Pelemahan rupiah berbanding terbalik dengan mayoritas mata uang Asia. Rupiah hanya melemah bersama yen Jepang sebesar 0,07 persen.
Dolar Hong Kong justru menguat 0,01 persen, ringgit Malaysia 0,04 persen, baht Thailand 0,15 persen, won Korea Selatan 0,2 persen, peso Filipina 0,21 persen, dolar Singapura 0,21 persen, dan renmimbi China 0,27 persen.
ADVERTISEMENT
SCROLL TO CONTINUE WITH CONTENT
Begitu pula dengan mata uang utama negara maju. Dolar Australia menguat 0,3 persen, euro Eropa 0,23 persen, poundsterling Inggris 0,15 persen franc Swiss 0,09 persen, dan dolar Kanada 0,06 persen.

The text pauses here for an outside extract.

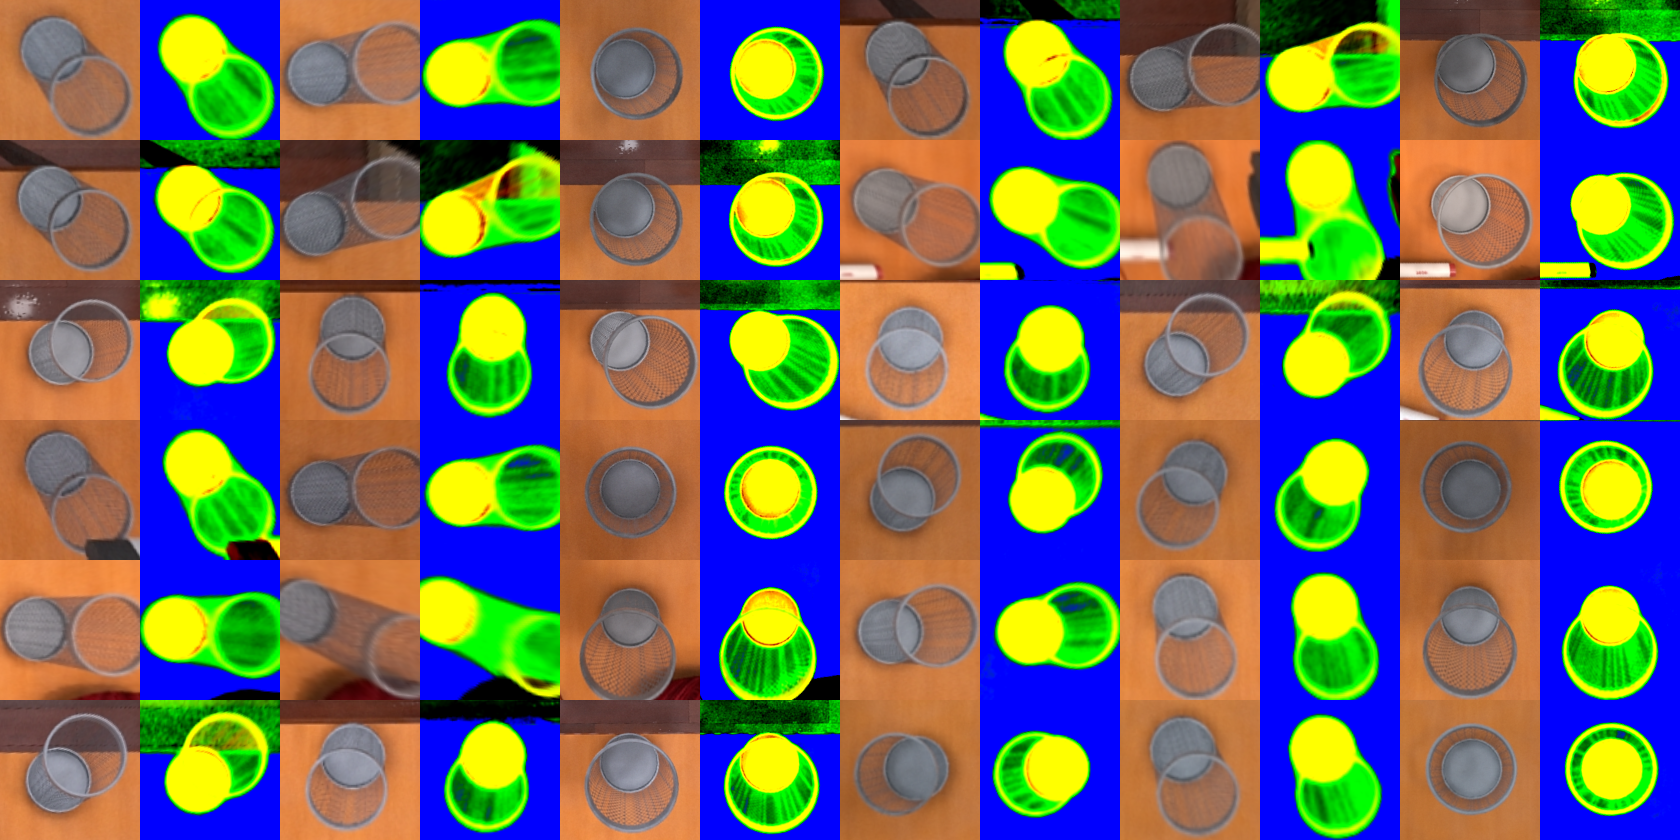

Analis Senior CSA Research Institute Reza Priyambada memproyeksi rupiah tertahan di zona merah pada hari ini karena pelaku pasar diperkirakan kembali meningkatkan permintaan dolar AS. Akibatnya, dolar AS diramal menguat.
Menurut dia, pasar melihat sentimen kurang baik itu dari keputusan Bank Indonesia (BI) yang baru saja mengerek tingkat bunga acuan sebesar 25 basis poin (bps) menjadi 5,5 persen.
Pasar semula menganggap keputusan BI ini positif, namun belakangan hal ini dilihat justru dapat menghambat pertumbuhan ekonomi, sehingga berbalik menjadi sentimen negatif bagi pasar.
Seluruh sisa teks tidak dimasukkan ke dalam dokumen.